Would that it was so simple. But Robinson detects in the story impulses toward universalism and impulses away from universalism — a literary rubber band.

Or, a “pulse.” “We have broken His heart a million times over.” And every time we do, God responds. “The whole Bible is God trying to say, ‘I take this very seriously.’”

But we just won’t listen, and we keep knocking God around. God, says Robinson, can be understood at times as like an abused wife — an interesting idea about who holds the power in this relationship between humanity and the divine.

Then Robinson says: “What would we do without feeling like we’re on the dark side of justice?” I’m not sure what she meant by that, but I wrote below it, “asked in a tone of gratitude.” She follows with: “As soon as language of justice emerges, it becomes metaphysical.” So perhaps this all means that we’re spared the abstraction of one of the things that matters most to us — justice — by being on the wrong side of it. There are moments of justice in this world, she says, but not where we expect them (or create them?)

The last coherent note I made was: “Humanity will be betrayed by authority.”

“Would that it were so simple” is exactly what I want to say every time.

What I see in her is a dialectic between literature and religion; the one defining, the other resisting definition: literature as the capturing/description of the ephemeral, religion the experience of the nouminous.

To all that, though, I wonder (and to the whole creed screed) how do you line this definition up with the various definitions offered up by Church Fathers of religion as a bounding to God and tradition, on the one hand, as a constant re-reading/meditation of Scripture on the other.

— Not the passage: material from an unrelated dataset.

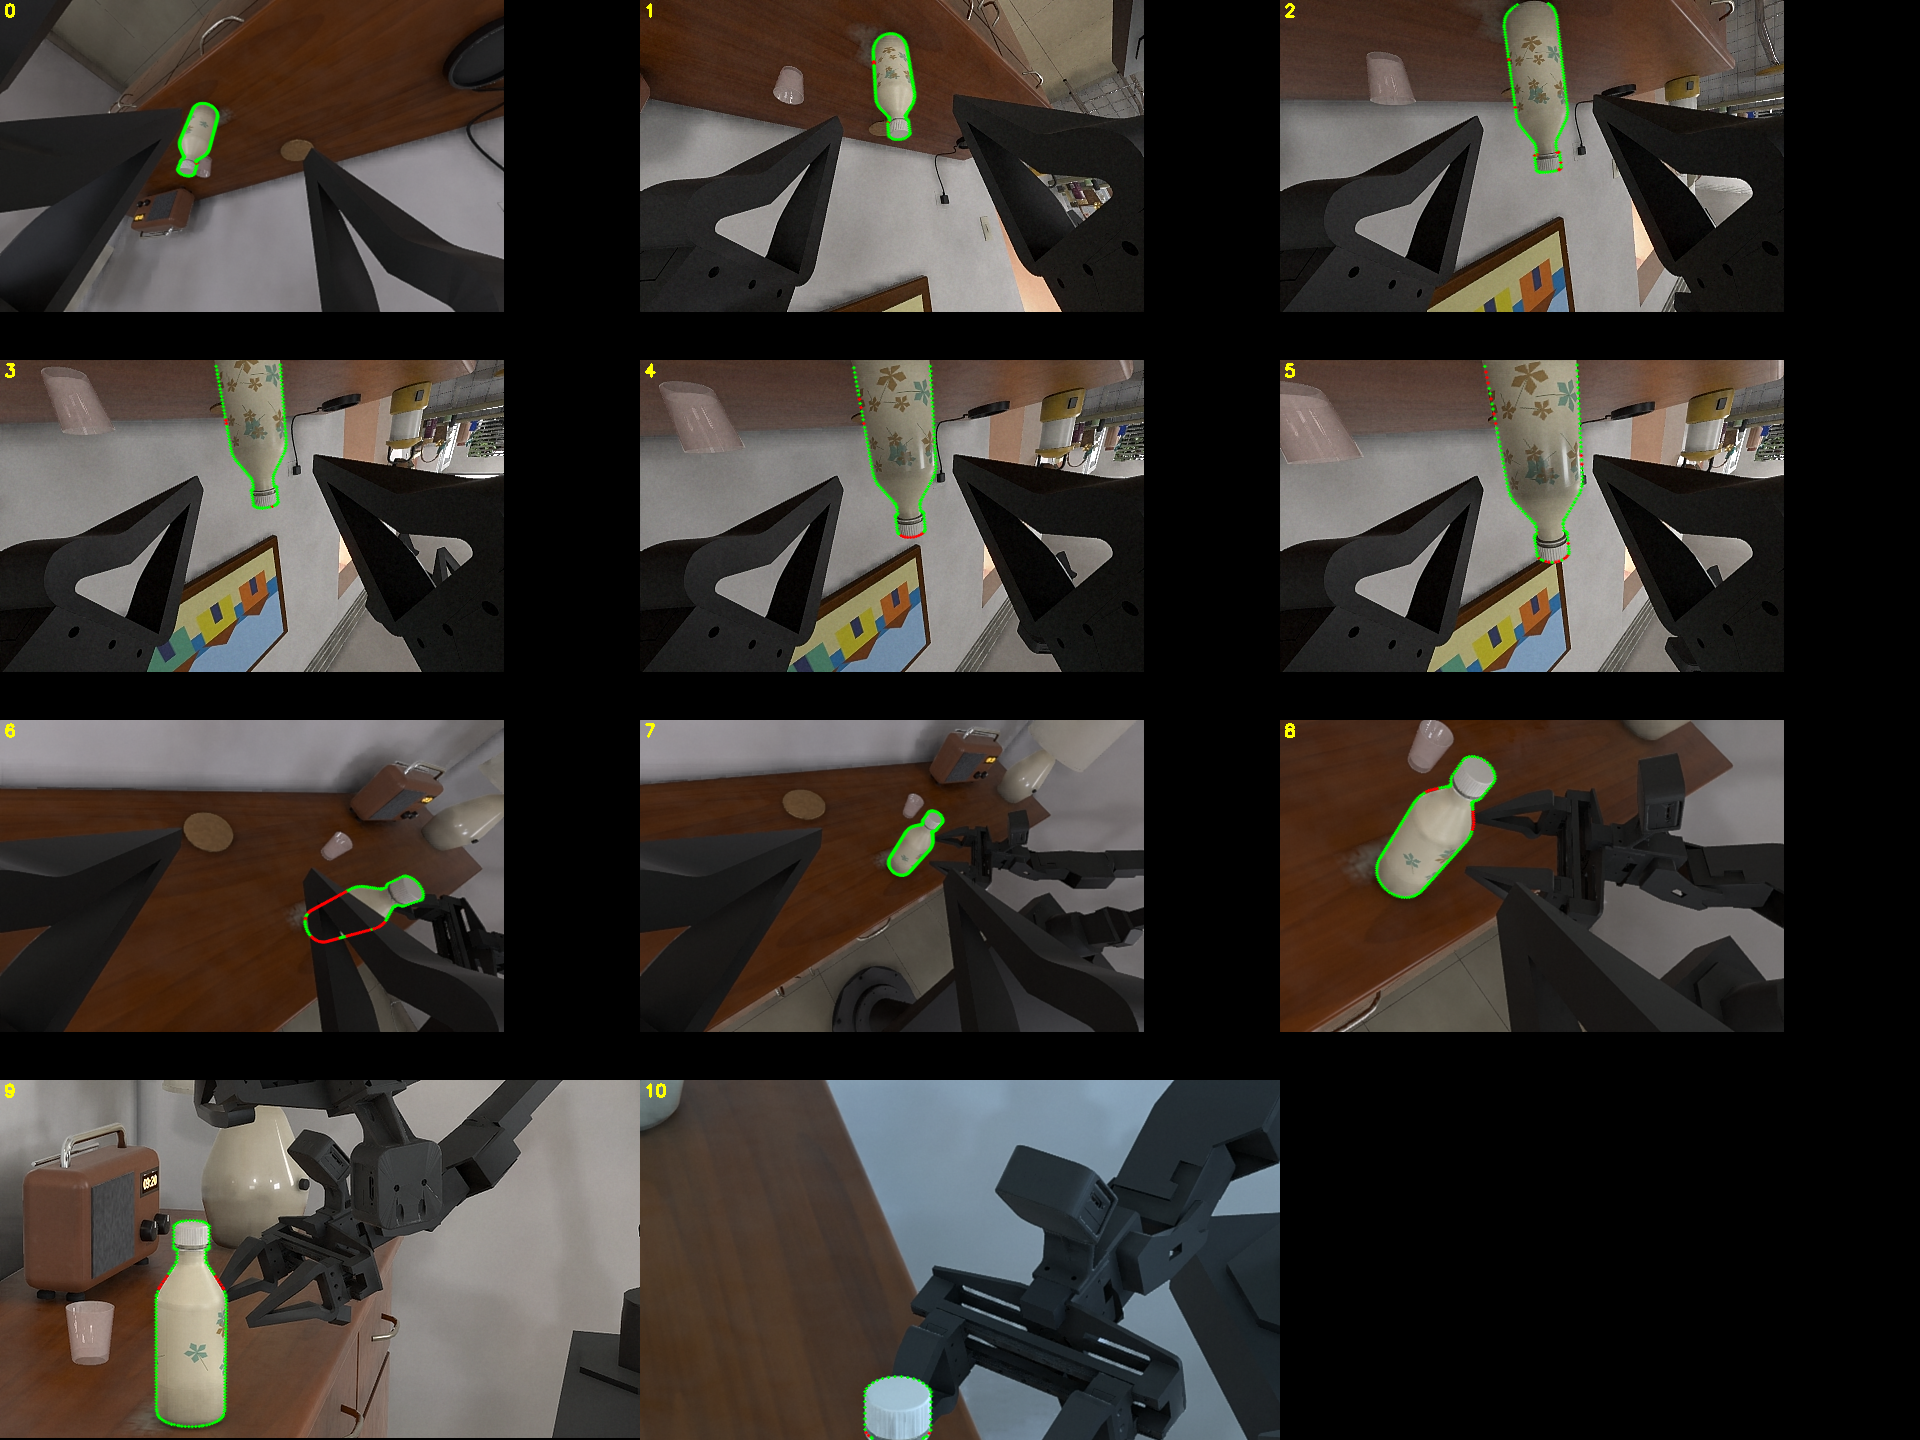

I imagine that what you find yourself agreeing (and disagreeing) with is the Gadamerian hermeneutical circle this essay seems to posit. Agreeing because it has the flavor of being right; disagreeing because it has little of the threat of the loss of self or misunderstanding. That is, American poetry as the best philosophy (theology, given the topic at hand?) casts literature/poetry as the always productive, always victorious, always useful Virgil through this vale of woe. And, that celebratory rhetoric almost seems flippant.